In his introduction to the ‘retreat’, Aidan kindly warns the potential retreatant: “If you are looking for clarity and hygienic clear-headedness in what follows, you had better Google another internet site, for we cannot answer the mystery when it questions us. We can only reply, and we do so, when we do so, in the upheaval and downfall of our own baffled existence.”
So, for those who venture into the first week of the retreat he offers, he first suggests an exercise in stillness. But he looks with suspicion not only on the possibility of ever reaching stillness but also on the reason for attaining it. “It is not about robes. It is not about gongs. It is not about chanting matins or mantras. The time is never right, and the place is never perfect. Even the most righteous of rites can deteriorate into trickery and mere technique, for prayerfulness, which fumigates the wistful list above, is always, by definition, a precarious state. We can never coincide completely with ourselves…”

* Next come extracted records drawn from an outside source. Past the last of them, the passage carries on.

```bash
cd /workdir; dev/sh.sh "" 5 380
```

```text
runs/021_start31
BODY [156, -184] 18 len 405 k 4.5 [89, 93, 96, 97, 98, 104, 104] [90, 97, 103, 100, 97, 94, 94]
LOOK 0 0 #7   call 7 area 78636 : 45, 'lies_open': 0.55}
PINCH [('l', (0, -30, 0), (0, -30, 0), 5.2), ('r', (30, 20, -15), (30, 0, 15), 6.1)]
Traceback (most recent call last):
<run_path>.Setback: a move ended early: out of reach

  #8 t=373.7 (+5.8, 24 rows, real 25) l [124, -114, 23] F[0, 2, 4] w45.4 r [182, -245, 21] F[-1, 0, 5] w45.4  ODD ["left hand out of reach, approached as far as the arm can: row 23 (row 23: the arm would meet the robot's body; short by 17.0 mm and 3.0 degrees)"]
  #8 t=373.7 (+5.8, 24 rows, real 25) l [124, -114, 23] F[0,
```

For weeks one and two of Lent, Aidan delves into the parables of the sowers. Aidan uses his creativity and freedom of speech to ‘prey’ on the gospel text – agitate it, pluck at it, so to speak. The sower’s way of sowing seed, he insists, is “plain weird and pretty wasteful.” Then he attempts to ‘pray’ on it, a more porous, receptive response, using his own experience in radio: “These days we want absolutely everything we transmit to be thought through, to be targeted, to hit home, to boost a bumper harvest, to capitalise its full potential. But that has nothing to do with the Kingdom of Heaven.” It is through these provocative and thoughtful reflections that retreatants are challenged to see the world with new eyes this Lent.
So if you’re ready to ‘pray’ this retreat for Lent, click here to access the stillness exercise and all the material of the first week »
Click here for the gospel reading of Lent week 2 »
Click here for the reflection for Lent week 2 »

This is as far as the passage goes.